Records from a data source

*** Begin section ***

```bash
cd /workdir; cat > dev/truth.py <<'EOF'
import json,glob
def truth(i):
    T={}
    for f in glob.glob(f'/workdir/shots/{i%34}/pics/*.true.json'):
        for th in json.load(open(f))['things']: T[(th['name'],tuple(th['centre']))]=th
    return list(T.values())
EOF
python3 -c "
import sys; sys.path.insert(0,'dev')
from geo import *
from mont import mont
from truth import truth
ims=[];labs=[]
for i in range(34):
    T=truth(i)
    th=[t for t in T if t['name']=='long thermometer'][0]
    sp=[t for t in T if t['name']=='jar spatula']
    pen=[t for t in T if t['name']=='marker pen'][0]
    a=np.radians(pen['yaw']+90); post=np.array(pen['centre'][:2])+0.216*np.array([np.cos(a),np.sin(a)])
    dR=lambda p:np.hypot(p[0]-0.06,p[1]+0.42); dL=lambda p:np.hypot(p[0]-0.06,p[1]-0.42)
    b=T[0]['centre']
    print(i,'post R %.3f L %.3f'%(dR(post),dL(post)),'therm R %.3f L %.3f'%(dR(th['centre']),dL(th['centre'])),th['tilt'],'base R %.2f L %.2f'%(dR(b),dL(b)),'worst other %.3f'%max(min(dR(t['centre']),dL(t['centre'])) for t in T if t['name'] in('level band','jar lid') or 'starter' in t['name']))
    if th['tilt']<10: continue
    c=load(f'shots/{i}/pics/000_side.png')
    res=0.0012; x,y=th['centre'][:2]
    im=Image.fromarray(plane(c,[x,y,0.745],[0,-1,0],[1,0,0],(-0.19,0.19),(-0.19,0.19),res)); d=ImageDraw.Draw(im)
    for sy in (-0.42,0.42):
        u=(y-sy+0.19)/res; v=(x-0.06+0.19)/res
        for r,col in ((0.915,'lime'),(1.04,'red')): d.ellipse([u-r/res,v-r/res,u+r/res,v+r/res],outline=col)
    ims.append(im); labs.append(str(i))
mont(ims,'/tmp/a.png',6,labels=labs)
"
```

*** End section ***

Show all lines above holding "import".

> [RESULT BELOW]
import json,glob
import sys; sys.path.insert(0,'dev')
from geo import *
from mont import mont
from truth import truth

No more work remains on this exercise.